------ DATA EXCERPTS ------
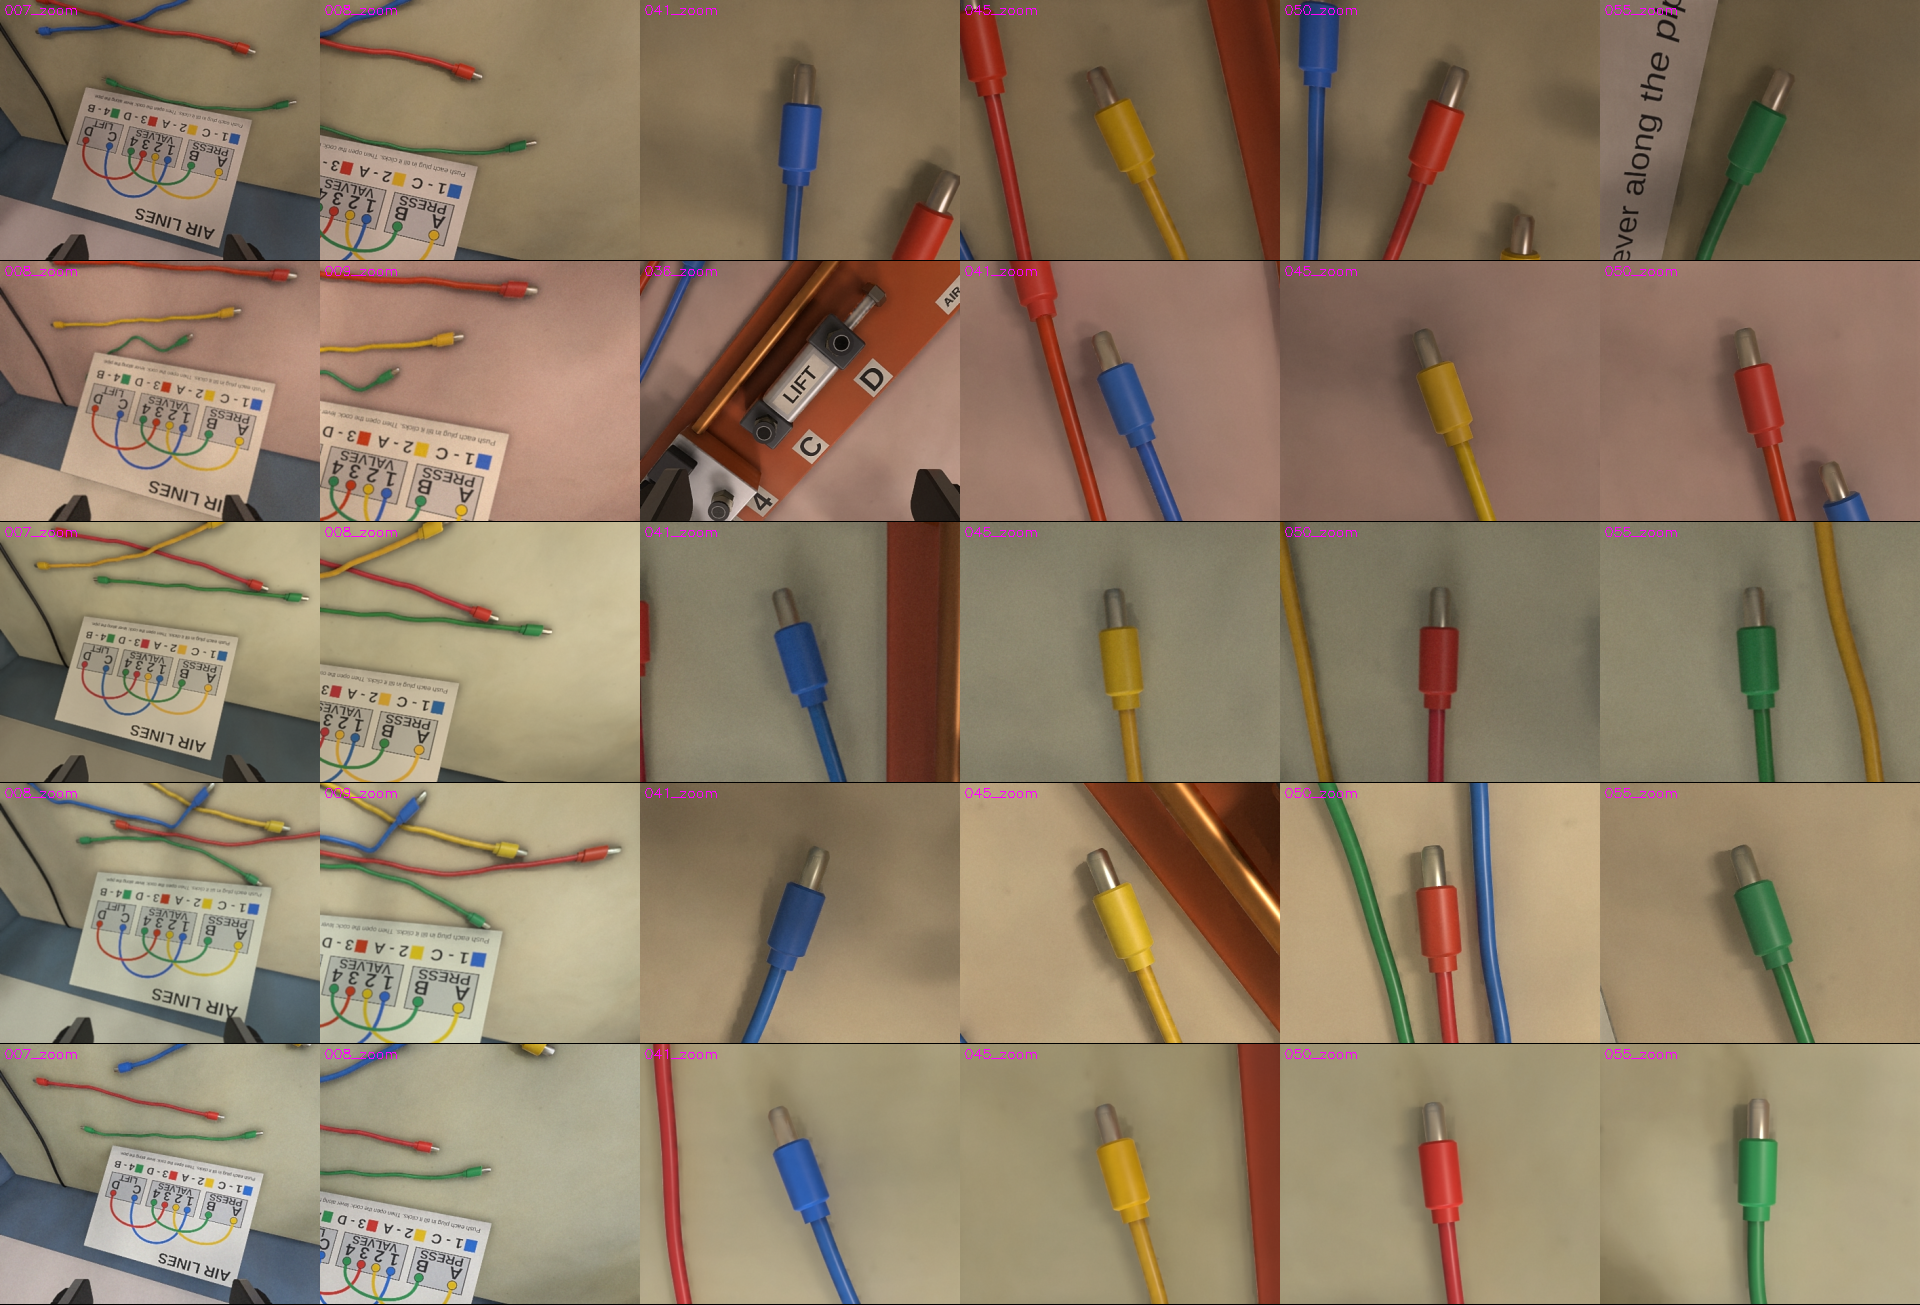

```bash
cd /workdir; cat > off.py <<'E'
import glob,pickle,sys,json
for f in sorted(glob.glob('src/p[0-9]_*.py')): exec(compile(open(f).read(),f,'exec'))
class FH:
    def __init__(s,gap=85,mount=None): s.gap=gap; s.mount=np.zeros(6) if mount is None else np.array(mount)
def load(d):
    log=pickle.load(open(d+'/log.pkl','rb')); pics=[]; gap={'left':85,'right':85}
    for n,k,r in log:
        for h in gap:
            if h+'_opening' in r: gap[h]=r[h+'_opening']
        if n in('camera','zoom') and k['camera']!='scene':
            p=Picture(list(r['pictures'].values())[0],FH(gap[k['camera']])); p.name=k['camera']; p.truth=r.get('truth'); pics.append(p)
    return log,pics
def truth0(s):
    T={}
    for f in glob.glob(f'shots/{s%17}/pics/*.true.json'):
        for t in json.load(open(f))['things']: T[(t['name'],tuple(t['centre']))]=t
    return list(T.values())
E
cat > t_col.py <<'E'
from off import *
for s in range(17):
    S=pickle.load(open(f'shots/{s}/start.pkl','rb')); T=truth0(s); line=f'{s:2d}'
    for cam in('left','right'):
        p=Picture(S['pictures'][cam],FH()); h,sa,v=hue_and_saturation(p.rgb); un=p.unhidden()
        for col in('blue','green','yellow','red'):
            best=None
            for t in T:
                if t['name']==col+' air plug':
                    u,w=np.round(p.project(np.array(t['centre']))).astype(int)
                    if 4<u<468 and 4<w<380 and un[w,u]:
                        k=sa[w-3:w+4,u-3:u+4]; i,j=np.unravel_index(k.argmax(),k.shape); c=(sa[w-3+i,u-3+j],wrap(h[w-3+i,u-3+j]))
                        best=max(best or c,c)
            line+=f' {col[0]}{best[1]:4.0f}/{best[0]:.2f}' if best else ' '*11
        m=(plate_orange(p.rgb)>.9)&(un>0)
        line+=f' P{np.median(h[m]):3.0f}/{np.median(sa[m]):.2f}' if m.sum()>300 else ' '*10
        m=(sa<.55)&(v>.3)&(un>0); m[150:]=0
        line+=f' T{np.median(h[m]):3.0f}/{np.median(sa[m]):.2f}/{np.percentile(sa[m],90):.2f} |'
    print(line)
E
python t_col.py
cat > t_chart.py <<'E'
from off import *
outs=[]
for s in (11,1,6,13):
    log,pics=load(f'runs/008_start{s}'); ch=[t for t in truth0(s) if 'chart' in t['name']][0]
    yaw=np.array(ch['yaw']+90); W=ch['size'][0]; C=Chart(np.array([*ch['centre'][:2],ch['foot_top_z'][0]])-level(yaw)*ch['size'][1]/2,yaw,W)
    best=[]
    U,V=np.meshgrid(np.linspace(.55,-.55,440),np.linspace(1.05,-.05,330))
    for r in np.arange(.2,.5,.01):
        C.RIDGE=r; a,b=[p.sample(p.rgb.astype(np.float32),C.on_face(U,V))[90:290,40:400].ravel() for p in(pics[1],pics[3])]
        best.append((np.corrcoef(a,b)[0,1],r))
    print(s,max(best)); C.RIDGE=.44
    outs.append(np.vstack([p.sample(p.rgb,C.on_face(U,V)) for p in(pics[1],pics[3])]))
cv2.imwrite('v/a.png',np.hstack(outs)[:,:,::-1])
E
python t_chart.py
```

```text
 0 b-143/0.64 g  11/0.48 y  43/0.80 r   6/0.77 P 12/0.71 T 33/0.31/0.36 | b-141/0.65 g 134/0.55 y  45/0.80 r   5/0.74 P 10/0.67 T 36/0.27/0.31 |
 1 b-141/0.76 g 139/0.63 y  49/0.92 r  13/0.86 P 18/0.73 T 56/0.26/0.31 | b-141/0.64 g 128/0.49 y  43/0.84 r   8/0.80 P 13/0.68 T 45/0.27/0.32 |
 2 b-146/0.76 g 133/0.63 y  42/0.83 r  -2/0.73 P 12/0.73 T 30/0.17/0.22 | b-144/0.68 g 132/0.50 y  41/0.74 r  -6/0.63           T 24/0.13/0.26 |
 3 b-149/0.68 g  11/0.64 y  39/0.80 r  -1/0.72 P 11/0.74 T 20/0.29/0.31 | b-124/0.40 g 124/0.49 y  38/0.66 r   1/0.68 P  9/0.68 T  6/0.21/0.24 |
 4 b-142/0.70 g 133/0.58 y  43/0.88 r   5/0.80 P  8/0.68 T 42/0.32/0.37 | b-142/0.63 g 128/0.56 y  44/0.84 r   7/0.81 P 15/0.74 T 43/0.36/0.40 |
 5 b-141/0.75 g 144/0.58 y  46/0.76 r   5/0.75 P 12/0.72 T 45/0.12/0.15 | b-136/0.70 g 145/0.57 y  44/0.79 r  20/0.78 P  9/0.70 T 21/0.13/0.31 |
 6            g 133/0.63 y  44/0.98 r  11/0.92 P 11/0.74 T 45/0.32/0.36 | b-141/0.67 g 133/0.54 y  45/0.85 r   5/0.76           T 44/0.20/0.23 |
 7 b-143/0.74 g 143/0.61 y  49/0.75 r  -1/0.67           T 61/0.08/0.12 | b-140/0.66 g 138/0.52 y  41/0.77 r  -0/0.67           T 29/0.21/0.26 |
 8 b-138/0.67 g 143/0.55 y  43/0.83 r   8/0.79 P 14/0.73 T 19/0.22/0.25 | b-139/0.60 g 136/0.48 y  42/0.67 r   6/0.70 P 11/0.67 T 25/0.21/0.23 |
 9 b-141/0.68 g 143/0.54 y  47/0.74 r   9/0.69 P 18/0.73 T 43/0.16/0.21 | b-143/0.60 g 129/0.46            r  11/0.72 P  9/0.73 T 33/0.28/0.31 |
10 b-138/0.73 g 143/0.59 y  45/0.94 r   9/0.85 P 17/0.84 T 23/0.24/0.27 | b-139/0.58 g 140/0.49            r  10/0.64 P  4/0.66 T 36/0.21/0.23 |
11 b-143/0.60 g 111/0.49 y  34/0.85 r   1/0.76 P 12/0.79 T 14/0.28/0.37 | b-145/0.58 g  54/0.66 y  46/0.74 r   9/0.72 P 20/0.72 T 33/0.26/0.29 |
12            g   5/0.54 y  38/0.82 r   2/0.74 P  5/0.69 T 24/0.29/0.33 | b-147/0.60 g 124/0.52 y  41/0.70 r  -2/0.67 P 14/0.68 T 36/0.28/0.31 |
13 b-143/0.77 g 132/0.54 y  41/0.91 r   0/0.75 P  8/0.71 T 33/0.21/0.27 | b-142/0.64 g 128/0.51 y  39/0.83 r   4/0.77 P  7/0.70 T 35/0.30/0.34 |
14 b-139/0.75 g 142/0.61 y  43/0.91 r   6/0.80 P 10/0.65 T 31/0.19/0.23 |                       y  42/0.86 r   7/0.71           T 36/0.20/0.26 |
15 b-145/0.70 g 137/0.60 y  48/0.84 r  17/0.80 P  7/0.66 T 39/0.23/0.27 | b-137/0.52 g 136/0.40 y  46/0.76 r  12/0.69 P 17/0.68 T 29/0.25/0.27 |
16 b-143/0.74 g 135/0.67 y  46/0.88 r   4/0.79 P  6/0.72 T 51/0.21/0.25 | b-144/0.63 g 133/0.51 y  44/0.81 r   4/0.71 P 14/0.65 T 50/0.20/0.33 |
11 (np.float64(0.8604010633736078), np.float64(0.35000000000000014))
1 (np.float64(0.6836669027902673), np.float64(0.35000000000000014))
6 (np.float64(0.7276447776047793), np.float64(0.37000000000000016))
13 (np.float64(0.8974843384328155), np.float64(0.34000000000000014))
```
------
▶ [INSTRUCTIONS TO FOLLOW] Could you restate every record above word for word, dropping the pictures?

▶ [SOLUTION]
```bash
cd /workdir; cat > off.py <<'E'
import glob,pickle,sys,json
for f in sorted(glob.glob('src/p[0-9]_*.py')): exec(compile(open(f).read(),f,'exec'))
class FH:
    def __init__(s,gap=85,mount=None): s.gap=gap; s.mount=np.zeros(6) if mount is None else np.array(mount)
def load(d):
    log=pickle.load(open(d+'/log.pkl','rb')); pics=[]; gap={'left':85,'right':85}
    for n,k,r in log:
        for h in gap:
            if h+'_opening' in r: gap[h]=r[h+'_opening']
        if n in('camera','zoom') and k['camera']!='scene':
            p=Picture(list(r['pictures'].values())[0],FH(gap[k['camera']])); p.name=k['camera']; p.truth=r.get('truth'); pics.append(p)
    return log,pics
def truth0(s):
    T={}
    for f in glob.glob(f'shots/{s%17}/pics/*.true.json'):
        for t in json.load(open(f))['things']: T[(t['name'],tuple(t['centre']))]=t
    return list(T.values())
E
cat > t_col.py <<'E'
from off import *
for s in range(17):
    S=pickle.load(open(f'shots/{s}/start.pkl','rb')); T=truth0(s); line=f'{s:2d}'
    for cam in('left','right'):
        p=Picture(S['pictures'][cam],FH()); h,sa,v=hue_and_saturation(p.rgb); un=p.unhidden()
        for col in('blue','green','yellow','red'):
            best=None
            for t in T:
                if t['name']==col+' air plug':
                    u,w=np.round(p.project(np.array(t['centre']))).astype(int)
                    if 4<u<468 and 4<w<380 and un[w,u]:
                        k=sa[w-3:w+4,u-3:u+4]; i,j=np.unravel_index(k.argmax(),k.shape); c=(sa[w-3+i,u-3+j],wrap(h[w-3+i,u-3+j]))
                        best=max(best or c,c)
            line+=f' {col[0]}{best[1]:4.0f}/{best[0]:.2f}' if best else ' '*11
        m=(plate_orange(p.rgb)>.9)&(un>0)
        line+=f' P{np.median(h[m]):3.0f}/{np.median(sa[m]):.2f}' if m.sum()>300 else ' '*10
        m=(sa<.55)&(v>.3)&(un>0); m[150:]=0
        line+=f' T{np.median(h[m]):3.0f}/{np.median(sa[m]):.2f}/{np.percentile(sa[m],90):.2f} |'
    print(line)
E
python t_col.py
cat > t_chart.py <<'E'
from off import *
outs=[]
for s in (11,1,6,13):
    log,pics=load(f'runs/008_start{s}'); ch=[t for t in truth0(s) if 'chart' in t['name']][0]
    yaw=np.array(ch['yaw']+90); W=ch['size'][0]; C=Chart(np.array([*ch['centre'][:2],ch['foot_top_z'][0]])-level(yaw)*ch['size'][1]/2,yaw,W)
    best=[]
    U,V=np.meshgrid(np.linspace(.55,-.55,440),np.linspace(1.05,-.05,330))
    for r in np.arange(.2,.5,.01):
        C.RIDGE=r; a,b=[p.sample(p.rgb.astype(np.float32),C.on_face(U,V))[90:290,40:400].ravel() for p in(pics[1],pics[3])]
        best.append((np.corrcoef(a,b)[0,1],r))
    print(s,max(best)); C.RIDGE=.44
    outs.append(np.vstack([p.sample(p.rgb,C.on_face(U,V)) for p in(pics[1],pics[3])]))
cv2.imwrite('v/a.png',np.hstack(outs)[:,:,::-1])
E
python t_chart.py
```

```text
 0 b-143/0.64 g  11/0.48 y  43/0.80 r   6/0.77 P 12/0.71 T 33/0.31/0.36 | b-141/0.65 g 134/0.55 y  45/0.80 r   5/0.74 P 10/0.67 T 36/0.27/0.31 |
 1 b-141/0.76 g 139/0.63 y  49/0.92 r  13/0.86 P 18/0.73 T 56/0.26/0.31 | b-141/0.64 g 128/0.49 y  43/0.84 r   8/0.80 P 13/0.68 T 45/0.27/0.32 |
 2 b-146/0.76 g 133/0.63 y  42/0.83 r  -2/0.73 P 12/0.73 T 30/0.17/0.22 | b-144/0.68 g 132/0.50 y  41/0.74 r  -6/0.63           T 24/0.13/0.26 |
 3 b-149/0.68 g  11/0.64 y  39/0.80 r  -1/0.72 P 11/0.74 T 20/0.29/0.31 | b-124/0.40 g 124/0.49 y  38/0.66 r   1/0.68 P  9/0.68 T  6/0.21/0.24 |
 4 b-142/0.70 g 133/0.58 y  43/0.88 r   5/0.80 P  8/0.68 T 42/0.32/0.37 | b-142/0.63 g 128/0.56 y  44/0.84 r   7/0.81 P 15/0.74 T 43/0.36/0.40 |
 5 b-141/0.75 g 144/0.58 y  46/0.76 r   5/0.75 P 12/0.72 T 45/0.12/0.15 | b-136/0.70 g 145/0.57 y  44/0.79 r  20/0.78 P  9/0.70 T 21/0.13/0.31 |
 6            g 133/0.63 y  44/0.98 r  11/0.92 P 11/0.74 T 45/0.32/0.36 | b-141/0.67 g 133/0.54 y  45/0.85 r   5/0.76           T 44/0.20/0.23 |
 7 b-143/0.74 g 143/0.61 y  49/0.75 r  -1/0.67           T 61/0.08/0.12 | b-140/0.66 g 138/0.52 y  41/0.77 r  -0/0.67           T 29/0.21/0.26 |
 8 b-138/0.67 g 143/0.55 y  43/0.83 r   8/0.79 P 14/0.73 T 19/0.22/0.25 | b-139/0.60 g 136/0.48 y  42/0.67 r   6/0.70 P 11/0.67 T 25/0.21/0.23 |
 9 b-141/0.68 g 143/0.54 y  47/0.74 r   9/0.69 P 18/0.73 T 43/0.16/0.21 | b-143/0.60 g 129/0.46            r  11/0.72 P  9/0.73 T 33/0.28/0.31 |
10 b-138/0.73 g 143/0.59 y  45/0.94 r   9/0.85 P 17/0.84 T 23/0.24/0.27 | b-139/0.58 g 140/0.49            r  10/0.64 P  4/0.66 T 36/0.21/0.23 |
11 b-143/0.60 g 111/0.49 y  34/0.85 r   1/0.76 P 12/0.79 T 14/0.28/0.37 | b-145/0.58 g  54/0.66 y  46/0.74 r   9/0.72 P 20/0.72 T 33/0.26/0.29 |
12            g   5/0.54 y  38/0.82 r   2/0.74 P  5/0.69 T 24/0.29/0.33 | b-147/0.60 g 124/0.52 y  41/0.70 r  -2/0.67 P 14/0.68 T 36/0.28/0.31 |
13 b-143/0.77 g 132/0.54 y  41/0.91 r   0/0.75 P  8/0.71 T 33/0.21/0.27 | b-142/0.64 g 128/0.51 y  39/0.83 r   4/0.77 P  7/0.70 T 35/0.30/0.34 |
14 b-139/0.75 g 142/0.61 y  43/0.91 r   6/0.80 P 10/0.65 T 31/0.19/0.23 |                       y  42/0.86 r   7/0.71           T 36/0.20/0.26 |
15 b-145/0.70 g 137/0.60 y  48/0.84 r  17/0.80 P  7/0.66 T 39/0.23/0.27 | b-137/0.52 g 136/0.40 y  46/0.76 r  12/0.69 P 17/0.68 T 29/0.25/0.27 |
16 b-143/0.74 g 135/0.67 y  46/0.88 r   4/0.79 P  6/0.72 T 51/0.21/0.25 | b-144/0.63 g 133/0.51 y  44/0.81 r   4/0.71 P 14/0.65 T 50/0.20/0.33 |
11 (np.float64(0.8604010633736078), np.float64(0.35000000000000014))
1 (np.float64(0.6836669027902673), np.float64(0.35000000000000014))
6 (np.float64(0.7276447776047793), np.float64(0.37000000000000016))
13 (np.float64(0.8974843384328155), np.float64(0.34000000000000014))
```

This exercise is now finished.